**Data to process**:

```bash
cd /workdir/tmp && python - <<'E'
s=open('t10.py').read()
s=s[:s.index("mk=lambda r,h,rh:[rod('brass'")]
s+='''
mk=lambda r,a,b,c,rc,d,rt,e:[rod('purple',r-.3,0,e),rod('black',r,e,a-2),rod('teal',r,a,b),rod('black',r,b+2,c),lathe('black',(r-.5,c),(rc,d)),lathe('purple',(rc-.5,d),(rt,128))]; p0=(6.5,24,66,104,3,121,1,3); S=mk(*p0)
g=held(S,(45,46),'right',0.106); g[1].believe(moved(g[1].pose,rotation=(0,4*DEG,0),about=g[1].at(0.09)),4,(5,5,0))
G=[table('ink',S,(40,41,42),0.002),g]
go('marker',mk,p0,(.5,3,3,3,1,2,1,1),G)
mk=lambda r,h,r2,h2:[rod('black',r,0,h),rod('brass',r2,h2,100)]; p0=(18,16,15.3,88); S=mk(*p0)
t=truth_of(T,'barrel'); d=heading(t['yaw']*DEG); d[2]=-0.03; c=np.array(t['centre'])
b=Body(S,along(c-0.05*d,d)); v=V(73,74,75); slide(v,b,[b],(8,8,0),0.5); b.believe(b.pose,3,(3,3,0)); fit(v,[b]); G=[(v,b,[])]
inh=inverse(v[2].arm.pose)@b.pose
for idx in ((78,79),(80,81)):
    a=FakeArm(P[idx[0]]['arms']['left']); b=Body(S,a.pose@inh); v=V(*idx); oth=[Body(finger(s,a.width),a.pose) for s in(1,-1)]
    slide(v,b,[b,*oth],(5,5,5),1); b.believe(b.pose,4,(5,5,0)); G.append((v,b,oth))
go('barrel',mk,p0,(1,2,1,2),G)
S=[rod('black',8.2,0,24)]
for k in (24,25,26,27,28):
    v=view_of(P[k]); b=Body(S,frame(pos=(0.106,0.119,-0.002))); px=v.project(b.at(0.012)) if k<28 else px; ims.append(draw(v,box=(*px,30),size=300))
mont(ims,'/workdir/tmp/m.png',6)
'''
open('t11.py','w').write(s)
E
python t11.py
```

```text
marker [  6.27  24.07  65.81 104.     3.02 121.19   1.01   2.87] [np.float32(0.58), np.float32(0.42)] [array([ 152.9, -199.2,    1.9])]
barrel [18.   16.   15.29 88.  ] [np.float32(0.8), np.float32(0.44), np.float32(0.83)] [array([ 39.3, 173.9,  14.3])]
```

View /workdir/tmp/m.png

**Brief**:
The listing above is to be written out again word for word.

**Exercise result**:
```bash
cd /workdir/tmp && python - <<'E'
s=open('t10.py').read()
s=s[:s.index("mk=lambda r,h,rh:[rod('brass'")]
s+='''
mk=lambda r,a,b,c,rc,d,rt,e:[rod('purple',r-.3,0,e),rod('black',r,e,a-2),rod('teal',r,a,b),rod('black',r,b+2,c),lathe('black',(r-.5,c),(rc,d)),lathe('purple',(rc-.5,d),(rt,128))]; p0=(6.5,24,66,104,3,121,1,3); S=mk(*p0)
g=held(S,(45,46),'right',0.106); g[1].believe(moved(g[1].pose,rotation=(0,4*DEG,0),about=g[1].at(0.09)),4,(5,5,0))
G=[table('ink',S,(40,41,42),0.002),g]
go('marker',mk,p0,(.5,3,3,3,1,2,1,1),G)
mk=lambda r,h,r2,h2:[rod('black',r,0,h),rod('brass',r2,h2,100)]; p0=(18,16,15.3,88); S=mk(*p0)
t=truth_of(T,'barrel'); d=heading(t['yaw']*DEG); d[2]=-0.03; c=np.array(t['centre'])
b=Body(S,along(c-0.05*d,d)); v=V(73,74,75); slide(v,b,[b],(8,8,0),0.5); b.believe(b.pose,3,(3,3,0)); fit(v,[b]); G=[(v,b,[])]
inh=inverse(v[2].arm.pose)@b.pose
for idx in ((78,79),(80,81)):
    a=FakeArm(P[idx[0]]['arms']['left']); b=Body(S,a.pose@inh); v=V(*idx); oth=[Body(finger(s,a.width),a.pose) for s in(1,-1)]
    slide(v,b,[b,*oth],(5,5,5),1); b.believe(b.pose,4,(5,5,0)); G.append((v,b,oth))
go('barrel',mk,p0,(1,2,1,2),G)
S=[rod('black',8.2,0,24)]
for k in (24,25,26,27,28):
    v=view_of(P[k]); b=Body(S,frame(pos=(0.106,0.119,-0.002))); px=v.project(b.at(0.012)) if k<28 else px; ims.append(draw(v,box=(*px,30),size=300))
mont(ims,'/workdir/tmp/m.png',6)
'''
open('t11.py','w').write(s)
E
python t11.py
```

```text
marker [  6.27  24.07  65.81 104.     3.02 121.19   1.01   2.87] [np.float32(0.58), np.float32(0.42)] [array([ 152.9, -199.2,    1.9])]
barrel [18.   16.   15.29 88.  ] [np.float32(0.8), np.float32(0.44), np.float32(0.83)] [array([ 39.3, 173.9,  14.3])]
```

View /workdir/tmp/m.png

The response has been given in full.